Children of John and Anne Carraway included:
1. William Carraway- In 1729 he and his wife Anne, daughter of William Moore were living in North Carolina and sold her share of her father's estate in Princess Anne to John Fentress. (Was Anne Moore Carraway related to the John Moore who lived on the Lower Broad Cr. in 1729?)
2. Dinah Carraway, the wife Benedict Horsington, who acquired 275 acres on the north shore of the Neuse and Powells Cr.
3. Thomas Carraway acquired the adjoining 275 acres.
4. John Carraway III (ca 1675-1719), son of John II, md Elizabeth Cannon ca 1695. She was the daughter of Edward and Elizabeth Martin Cannon. John III probably died in VA, but his son John IV appears to have gone to Craven Co. with his wife, Margaret Keeling.
1719 The will of John III, proved in Prince Anne Co. mentions children:
Edward (ca 1698-1723)
John (ca 1700-ca1776) (Dobbs Co. NC)
Thomas (ca 1704-91) (Wayne Co., NC)
Elizabeth (ca 1707)
Ann (ca 1709)
Sarah (ca 1712)
exors: sons John and Edward
John 4 married Margaret Keeling, daughter of Thomas Keeling and Elizabeth Lovett--most likely a Carraway cousin. (Recall that Ann Kemp Carraway's mother was Mary Lovett, and Mary Carraway, John 2's sister, married Lancaster Lovett.)
John and Margaret were in Craven County with the other Carraways, but moved inland to areas which eventually became Dobbs and Wayne Counties. (Some of the Keelings came with them to North Carolina.) They had settled first and spent a few years on Powell's Creek, which became Smith Creek on the north shore of the Neuse. Their daughter Elizabeth married Aaron Smith (the Smiths eventually went to South Carolina).

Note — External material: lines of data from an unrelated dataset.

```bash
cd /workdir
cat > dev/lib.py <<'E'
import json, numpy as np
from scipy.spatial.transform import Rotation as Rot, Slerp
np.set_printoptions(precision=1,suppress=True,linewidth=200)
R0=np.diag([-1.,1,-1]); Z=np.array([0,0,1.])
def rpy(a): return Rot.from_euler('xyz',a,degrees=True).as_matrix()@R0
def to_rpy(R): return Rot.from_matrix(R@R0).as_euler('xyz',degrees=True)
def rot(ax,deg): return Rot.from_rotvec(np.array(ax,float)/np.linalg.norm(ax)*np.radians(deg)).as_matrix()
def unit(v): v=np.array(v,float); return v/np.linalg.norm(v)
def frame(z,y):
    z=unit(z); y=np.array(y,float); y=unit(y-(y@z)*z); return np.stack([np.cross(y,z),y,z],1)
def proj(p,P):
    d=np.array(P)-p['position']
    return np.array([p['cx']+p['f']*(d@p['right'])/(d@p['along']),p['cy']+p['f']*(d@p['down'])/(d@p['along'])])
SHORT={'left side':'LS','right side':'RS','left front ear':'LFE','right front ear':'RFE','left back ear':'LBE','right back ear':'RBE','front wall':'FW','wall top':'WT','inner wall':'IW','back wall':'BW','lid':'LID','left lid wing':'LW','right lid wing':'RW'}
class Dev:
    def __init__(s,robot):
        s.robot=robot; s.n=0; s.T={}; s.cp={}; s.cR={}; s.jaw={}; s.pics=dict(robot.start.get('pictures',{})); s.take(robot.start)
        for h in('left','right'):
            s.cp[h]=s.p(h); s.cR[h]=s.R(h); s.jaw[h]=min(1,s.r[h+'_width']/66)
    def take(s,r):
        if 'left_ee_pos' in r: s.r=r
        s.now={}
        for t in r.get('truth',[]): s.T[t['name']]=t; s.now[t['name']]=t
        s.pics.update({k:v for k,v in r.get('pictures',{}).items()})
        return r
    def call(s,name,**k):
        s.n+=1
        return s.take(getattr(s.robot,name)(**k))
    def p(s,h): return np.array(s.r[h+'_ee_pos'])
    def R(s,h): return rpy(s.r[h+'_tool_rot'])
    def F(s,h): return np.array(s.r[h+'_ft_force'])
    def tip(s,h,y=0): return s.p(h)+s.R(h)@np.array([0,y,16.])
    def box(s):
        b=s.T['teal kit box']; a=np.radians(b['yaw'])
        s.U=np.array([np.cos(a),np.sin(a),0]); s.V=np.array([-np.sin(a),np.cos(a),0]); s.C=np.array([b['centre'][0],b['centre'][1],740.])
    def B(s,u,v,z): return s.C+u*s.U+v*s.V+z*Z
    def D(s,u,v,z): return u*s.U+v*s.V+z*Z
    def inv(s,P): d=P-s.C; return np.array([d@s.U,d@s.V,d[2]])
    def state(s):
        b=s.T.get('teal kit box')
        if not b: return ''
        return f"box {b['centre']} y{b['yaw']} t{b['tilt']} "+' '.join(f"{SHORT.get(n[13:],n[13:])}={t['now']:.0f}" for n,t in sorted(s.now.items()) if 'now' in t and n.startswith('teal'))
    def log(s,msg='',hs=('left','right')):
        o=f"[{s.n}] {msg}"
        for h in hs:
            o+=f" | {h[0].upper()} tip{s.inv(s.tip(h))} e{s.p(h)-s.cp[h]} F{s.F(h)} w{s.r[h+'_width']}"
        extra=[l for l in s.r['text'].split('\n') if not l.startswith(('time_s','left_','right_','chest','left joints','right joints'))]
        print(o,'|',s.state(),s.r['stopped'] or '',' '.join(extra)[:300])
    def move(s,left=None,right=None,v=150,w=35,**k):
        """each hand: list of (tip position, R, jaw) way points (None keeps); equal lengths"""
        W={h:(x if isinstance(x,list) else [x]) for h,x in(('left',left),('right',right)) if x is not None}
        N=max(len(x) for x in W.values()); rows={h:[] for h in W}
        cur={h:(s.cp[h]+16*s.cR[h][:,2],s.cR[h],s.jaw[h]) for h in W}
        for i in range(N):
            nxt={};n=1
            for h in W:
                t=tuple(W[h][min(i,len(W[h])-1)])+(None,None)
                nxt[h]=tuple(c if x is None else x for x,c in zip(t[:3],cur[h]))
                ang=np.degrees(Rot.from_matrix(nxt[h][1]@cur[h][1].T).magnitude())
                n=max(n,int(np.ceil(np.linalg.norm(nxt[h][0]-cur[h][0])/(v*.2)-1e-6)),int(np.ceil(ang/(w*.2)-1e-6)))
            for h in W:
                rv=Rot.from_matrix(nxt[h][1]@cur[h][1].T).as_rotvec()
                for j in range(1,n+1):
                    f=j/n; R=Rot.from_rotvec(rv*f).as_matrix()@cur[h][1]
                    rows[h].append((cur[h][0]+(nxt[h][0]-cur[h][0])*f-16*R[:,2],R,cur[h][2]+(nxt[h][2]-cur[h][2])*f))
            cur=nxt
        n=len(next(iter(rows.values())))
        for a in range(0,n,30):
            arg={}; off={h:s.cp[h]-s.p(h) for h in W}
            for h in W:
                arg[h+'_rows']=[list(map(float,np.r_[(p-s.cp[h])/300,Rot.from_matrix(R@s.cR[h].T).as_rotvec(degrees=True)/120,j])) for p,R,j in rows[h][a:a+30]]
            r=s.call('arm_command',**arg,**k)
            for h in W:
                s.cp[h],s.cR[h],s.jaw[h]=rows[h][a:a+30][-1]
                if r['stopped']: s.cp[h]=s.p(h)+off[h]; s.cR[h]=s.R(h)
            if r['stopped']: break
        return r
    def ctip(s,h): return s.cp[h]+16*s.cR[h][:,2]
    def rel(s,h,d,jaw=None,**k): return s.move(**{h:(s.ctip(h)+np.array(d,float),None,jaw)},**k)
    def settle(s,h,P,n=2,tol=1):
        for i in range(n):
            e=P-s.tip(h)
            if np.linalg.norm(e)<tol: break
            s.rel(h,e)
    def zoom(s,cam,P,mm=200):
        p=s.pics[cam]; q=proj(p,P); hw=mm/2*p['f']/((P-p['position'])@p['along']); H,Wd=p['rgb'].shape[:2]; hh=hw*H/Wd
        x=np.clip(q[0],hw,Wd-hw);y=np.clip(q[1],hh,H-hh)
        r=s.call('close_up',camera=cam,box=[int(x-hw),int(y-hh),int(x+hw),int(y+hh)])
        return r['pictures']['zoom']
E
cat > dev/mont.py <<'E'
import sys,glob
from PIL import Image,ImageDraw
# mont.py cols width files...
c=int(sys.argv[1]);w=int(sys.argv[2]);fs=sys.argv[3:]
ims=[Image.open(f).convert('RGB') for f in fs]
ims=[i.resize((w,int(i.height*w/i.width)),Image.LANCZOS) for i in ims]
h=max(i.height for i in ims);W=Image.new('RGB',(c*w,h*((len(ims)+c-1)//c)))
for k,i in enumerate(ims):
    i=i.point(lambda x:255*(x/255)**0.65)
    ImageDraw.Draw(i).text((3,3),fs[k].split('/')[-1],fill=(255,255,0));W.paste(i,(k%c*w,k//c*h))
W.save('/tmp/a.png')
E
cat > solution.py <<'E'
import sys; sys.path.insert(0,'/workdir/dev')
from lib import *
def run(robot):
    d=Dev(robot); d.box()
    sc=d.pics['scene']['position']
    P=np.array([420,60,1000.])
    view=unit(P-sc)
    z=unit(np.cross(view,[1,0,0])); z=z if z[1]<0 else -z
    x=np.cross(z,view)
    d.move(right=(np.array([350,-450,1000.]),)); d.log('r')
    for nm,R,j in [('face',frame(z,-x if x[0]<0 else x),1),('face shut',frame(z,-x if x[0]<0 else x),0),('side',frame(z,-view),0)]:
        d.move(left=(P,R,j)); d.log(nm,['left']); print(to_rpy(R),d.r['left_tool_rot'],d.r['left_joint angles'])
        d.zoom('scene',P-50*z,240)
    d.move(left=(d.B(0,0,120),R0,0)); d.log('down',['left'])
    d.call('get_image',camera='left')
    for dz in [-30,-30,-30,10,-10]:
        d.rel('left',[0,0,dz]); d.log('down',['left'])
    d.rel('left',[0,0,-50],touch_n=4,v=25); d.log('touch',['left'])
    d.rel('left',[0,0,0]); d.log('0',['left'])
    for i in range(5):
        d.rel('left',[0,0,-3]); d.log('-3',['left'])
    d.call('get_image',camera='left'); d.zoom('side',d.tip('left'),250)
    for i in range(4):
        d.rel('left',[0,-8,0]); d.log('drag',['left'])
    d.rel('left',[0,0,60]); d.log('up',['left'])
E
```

In 1742 they sold Hickory Point, a tract of 800 acres to John Wilson on the north side of Powells Cr. Richard Lovett witnessed a receipt for #700, and the deed was witnessed by West, Carney and Thomas Nelson. 1742 John and Mary Carraway sell to John Wilson 800a n side of Neuse, n side of Powells cr where Richard Smith lived patented 1724 by Richard Smith wits John Carney and Wm Nelson (I wonder if this is John and Margaret Keeling Carraway?)
In 1745 John Carraway made a deed of gift to Aaron Smith, his son-in-law (Book 3; page 80), and the same year he patented 200 acres in Craven about a mile above Green's path on the south prong of Swifts Creek and ns of sd creek adj e side of a reedy branch.
In 1750 John Carroway's house was mentioned in a deed of 80 acres to John Kendricks. The deed was north of Thomas Carraway's land and south of Valentine Bowers'. The description continued on the upper side of a small gut next to the dwelling house of John Carroway.
Sons of John and Margaret Carraway, who were said to have
been born in Craven Co:
Thomas b. ca 1729
John b. ca 1735, moved to Darlington Co. SC
Adam b. ca 1737, moved to Wayne Co. NC
Bedreadon b ca 1742, moved to Cumberland Co. NC
William, (ca 1686), son of John 2 and Ann Carraway, acquired property on the north shore of the Neuse and presumably lived out his life in that area. He married Ann Moore, the daughter of William Moore ca 1707 and had three sons: Arthur, James and William and a daughter, Sarah. The marriage was surely in VA; however a Moore family lived in close proximity to the Carraways on the Lower Broad Cr. in Craven Co.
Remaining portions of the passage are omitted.